Gazeteye göre Harf “iki bölgeli iki toplumlu federasyon ile Ada’nın yeniden birleşmesi için BM iyi niyet misyonu çerçevesindeki müzakere prosedürüne güçlü destek veriyoruz. Uzun zamandır politikamız budur” ifadelerini kullandı.

Rum Yönetimi Sözcüsü Nikos Hristodulidis’in Türkiye’nin Doğu Akdeniz’deki faaliyetlerini “yeni bir istila” diye nitelemesi sorulduğunda ise böyle bir açıklamadan haberi olmadığını söyleyen Harf “Ada’nın petrol ve gaz gibi kaynaklarının kapsamlı bir çözüm çerçevesinde her iki toplum arasında adilane paylaşılması gerektiğine inanmaya devam ediyoruz. Bölgedeki gerilimi artırabilecek faaliyetlerden kaçınılması da önemlidir” ifadelerini kullandı.

İNGİLTERE DE BÖLGEDE CEREYAN EDENLERİN, ÇÖZÜMSÜZLÜĞÜN YAN ETKİLERİ OLDUĞU KANAATİNDE

Haravgi “Kıbrıs’ın Haklarına Saygı Göstermekle Yetiniyorlar... Gerilimin Azaltılmasına Atıfta Bulunan Batı Türkiye’yi Doğrudan Kınamıyor” başlıklı haberinde İngiliz Yüksek Komiseri Damian Roderic Todd’un bu gazeteye verdiği söyleşide İngiliz hükümetinin, AB’nin BM nezdinde girişimde bulunması yönündeki çabalara müdahale ettiğini yalanlamaya çalıştığını yazdı.
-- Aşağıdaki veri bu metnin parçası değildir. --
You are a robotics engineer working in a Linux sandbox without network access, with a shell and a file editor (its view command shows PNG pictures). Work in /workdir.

Gazete önümüzdeki pazar günü yayınlayacağını kaydettiği söyleşide bu yöndeki haberlerin yanıltıcı olduğunu ve İngiltere’nin Güney Kıbrıs aleyhine hareket etmediğini söyleyen Todd’un Londra’nın Kıbrıs sorununun BM prosedürüyle çözülmesine ilişkin stratejik hedefe bağlı kalmasını usulle ilgili meselelere bağladığını belirtti, özetle şunları aktardı:

“Todd bölgede cereyan edenlerin sorunun çözülmemesinin yan etkileri olduğunu belirterek bütün tarafların kapsamlı çözüm üzerinde odaklanması gerektiğini anlattı. Todd ‘Yapabilirsek, durumu birlikte yatıştıralım. BM prosedürü üzerinde duruyoruz’ ifadesini kullandı.

Türkiye’nin müzakerelere yapıcı şekilde gelip gelemeyeceği sorulan Todd, unsurların yapıcı rol oynaması gerektiği ve BM Genel Sekreteri’nin yeni Kıbrıs Özel Danışmanı Espen Bart Eide’nin olumlu rolünü tanıdıkları genel ifadesini kullanmakla yetindi.

İngiltere gibi ABD de Lefkoşa’nın doğal kaynaklarını değerlendirme hakkını tanıdığını söyleyerek Türkiye’nin meydan okumalarına ılımlı tepki göstermeyi sürdürüyor. ABD Dışişleri Bakanlığı Sözcü Yardımcısı Marie Harf Türk faaliyetlerini yorumlamaktan kaçındı, ABD’nin Kıbrıs sorunuyla ilgili eski tutumunu tekrarlamakla yetindi.”